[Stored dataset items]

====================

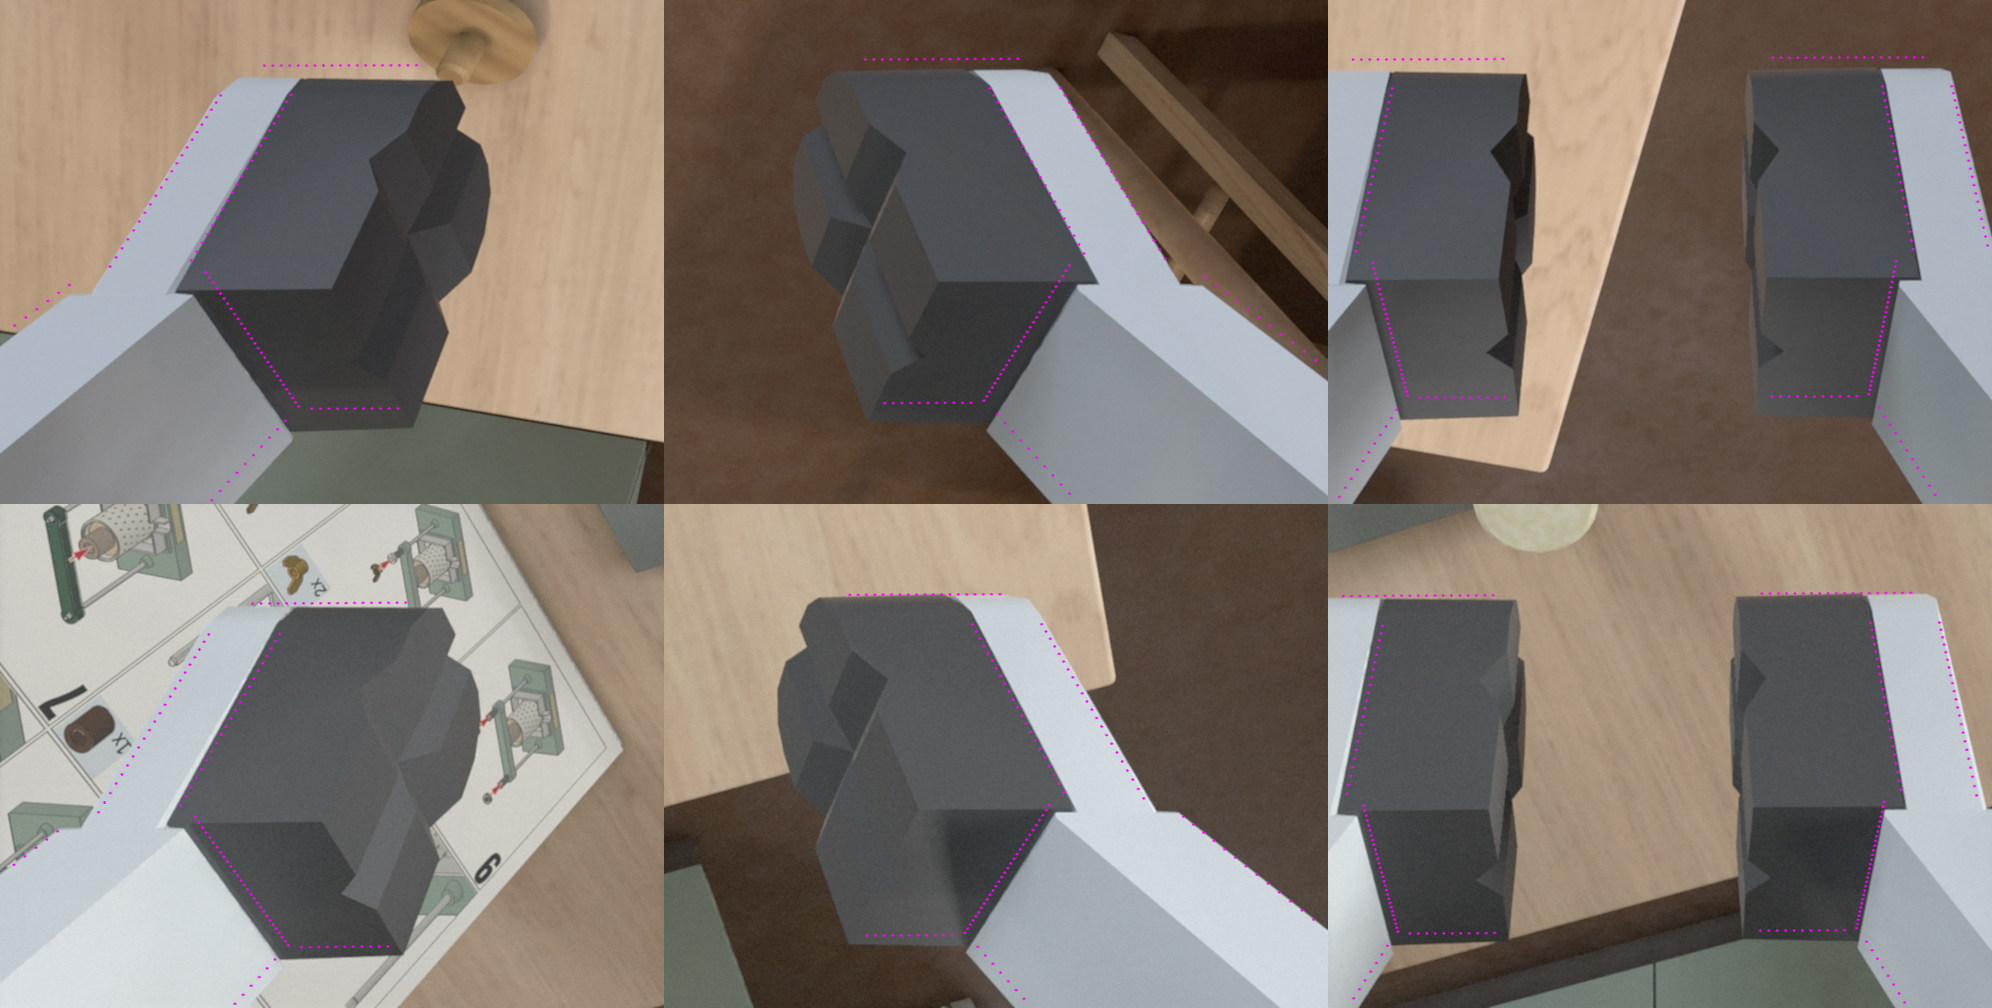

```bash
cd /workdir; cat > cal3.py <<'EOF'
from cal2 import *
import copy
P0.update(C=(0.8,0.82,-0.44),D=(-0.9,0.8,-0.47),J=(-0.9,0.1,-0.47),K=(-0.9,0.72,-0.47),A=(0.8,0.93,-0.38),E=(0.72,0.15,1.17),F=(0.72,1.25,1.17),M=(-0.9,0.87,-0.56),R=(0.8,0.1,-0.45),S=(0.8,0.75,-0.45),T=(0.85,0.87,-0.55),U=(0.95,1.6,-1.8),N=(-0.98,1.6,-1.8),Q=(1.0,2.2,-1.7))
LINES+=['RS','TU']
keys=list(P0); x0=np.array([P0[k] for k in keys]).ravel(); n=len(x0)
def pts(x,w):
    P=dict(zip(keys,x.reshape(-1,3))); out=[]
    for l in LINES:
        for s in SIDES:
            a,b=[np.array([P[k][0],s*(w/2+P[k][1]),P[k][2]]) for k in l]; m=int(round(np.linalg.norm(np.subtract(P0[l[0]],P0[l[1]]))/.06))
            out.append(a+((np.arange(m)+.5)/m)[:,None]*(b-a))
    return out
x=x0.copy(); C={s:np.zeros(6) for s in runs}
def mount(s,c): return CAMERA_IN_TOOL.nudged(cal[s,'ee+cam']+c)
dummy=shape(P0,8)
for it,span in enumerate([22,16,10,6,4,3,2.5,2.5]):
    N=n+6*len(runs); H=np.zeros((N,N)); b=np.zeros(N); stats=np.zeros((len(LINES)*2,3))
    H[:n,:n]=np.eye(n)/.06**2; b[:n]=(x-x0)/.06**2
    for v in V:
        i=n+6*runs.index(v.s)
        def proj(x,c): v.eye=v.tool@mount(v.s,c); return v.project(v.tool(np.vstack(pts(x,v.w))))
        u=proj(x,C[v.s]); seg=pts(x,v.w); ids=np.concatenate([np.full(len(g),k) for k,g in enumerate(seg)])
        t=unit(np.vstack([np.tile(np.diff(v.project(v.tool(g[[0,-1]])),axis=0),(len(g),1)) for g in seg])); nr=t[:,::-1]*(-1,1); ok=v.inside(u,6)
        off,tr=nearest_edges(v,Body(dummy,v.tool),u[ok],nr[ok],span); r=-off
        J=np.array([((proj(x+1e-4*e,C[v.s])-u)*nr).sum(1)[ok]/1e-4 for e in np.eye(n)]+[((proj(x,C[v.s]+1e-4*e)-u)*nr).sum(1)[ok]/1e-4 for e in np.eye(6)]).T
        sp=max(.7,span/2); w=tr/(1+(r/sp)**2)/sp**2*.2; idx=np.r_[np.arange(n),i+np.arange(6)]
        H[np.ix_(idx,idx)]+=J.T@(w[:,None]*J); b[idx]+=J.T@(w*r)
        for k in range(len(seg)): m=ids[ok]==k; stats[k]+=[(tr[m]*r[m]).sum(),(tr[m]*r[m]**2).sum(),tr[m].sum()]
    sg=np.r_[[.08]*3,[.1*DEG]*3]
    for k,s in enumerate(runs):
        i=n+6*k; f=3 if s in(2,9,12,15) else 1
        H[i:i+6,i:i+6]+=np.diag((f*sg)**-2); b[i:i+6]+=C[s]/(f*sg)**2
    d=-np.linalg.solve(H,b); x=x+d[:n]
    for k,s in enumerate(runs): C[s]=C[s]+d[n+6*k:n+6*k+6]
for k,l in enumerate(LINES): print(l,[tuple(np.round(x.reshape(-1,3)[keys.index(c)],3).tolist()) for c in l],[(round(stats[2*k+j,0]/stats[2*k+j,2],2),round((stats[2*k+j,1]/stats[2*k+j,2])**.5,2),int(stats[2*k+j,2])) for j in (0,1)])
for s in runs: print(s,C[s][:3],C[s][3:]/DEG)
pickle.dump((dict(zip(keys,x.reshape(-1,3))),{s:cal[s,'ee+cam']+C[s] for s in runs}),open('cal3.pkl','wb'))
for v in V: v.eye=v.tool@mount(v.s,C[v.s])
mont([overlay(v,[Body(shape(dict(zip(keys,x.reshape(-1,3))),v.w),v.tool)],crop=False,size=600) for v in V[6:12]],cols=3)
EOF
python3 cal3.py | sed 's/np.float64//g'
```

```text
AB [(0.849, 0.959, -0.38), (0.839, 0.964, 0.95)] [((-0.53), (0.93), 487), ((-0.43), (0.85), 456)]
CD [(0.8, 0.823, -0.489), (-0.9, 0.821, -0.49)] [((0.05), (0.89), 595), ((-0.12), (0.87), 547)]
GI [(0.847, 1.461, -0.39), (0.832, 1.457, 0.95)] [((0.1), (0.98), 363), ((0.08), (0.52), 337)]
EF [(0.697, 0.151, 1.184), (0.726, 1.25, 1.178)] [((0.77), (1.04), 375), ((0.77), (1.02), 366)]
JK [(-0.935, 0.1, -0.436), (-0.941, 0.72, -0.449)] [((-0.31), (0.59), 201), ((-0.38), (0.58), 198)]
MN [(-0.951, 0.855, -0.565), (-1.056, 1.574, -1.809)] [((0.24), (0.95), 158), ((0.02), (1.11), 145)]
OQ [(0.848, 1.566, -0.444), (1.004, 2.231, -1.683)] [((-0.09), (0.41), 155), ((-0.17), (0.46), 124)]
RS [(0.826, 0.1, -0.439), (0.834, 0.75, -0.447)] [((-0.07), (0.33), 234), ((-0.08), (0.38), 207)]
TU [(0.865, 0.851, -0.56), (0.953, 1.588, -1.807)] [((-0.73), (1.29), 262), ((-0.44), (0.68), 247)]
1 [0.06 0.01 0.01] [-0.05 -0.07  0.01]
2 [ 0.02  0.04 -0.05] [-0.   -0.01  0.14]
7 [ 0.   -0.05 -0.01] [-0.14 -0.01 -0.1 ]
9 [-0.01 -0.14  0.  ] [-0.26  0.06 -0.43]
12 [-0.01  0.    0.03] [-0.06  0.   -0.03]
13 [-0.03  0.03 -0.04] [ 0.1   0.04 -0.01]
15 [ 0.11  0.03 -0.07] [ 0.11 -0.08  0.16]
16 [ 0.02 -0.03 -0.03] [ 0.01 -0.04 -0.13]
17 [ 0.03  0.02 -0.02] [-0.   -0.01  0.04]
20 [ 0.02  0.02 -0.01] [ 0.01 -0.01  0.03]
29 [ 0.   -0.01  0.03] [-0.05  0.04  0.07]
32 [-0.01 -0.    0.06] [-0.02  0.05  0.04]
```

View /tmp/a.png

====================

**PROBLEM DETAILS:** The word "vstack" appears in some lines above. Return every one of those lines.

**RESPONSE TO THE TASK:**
        def proj(x,c): v.eye=v.tool@mount(v.s,c); return v.project(v.tool(np.vstack(pts(x,v.w))))
        t=unit(np.vstack([np.tile(np.diff(v.project(v.tool(g[[0,-1]])),axis=0),(len(g),1)) for g in seg])); nr=t[:,::-1]*(-1,1); ok=v.inside(u,6)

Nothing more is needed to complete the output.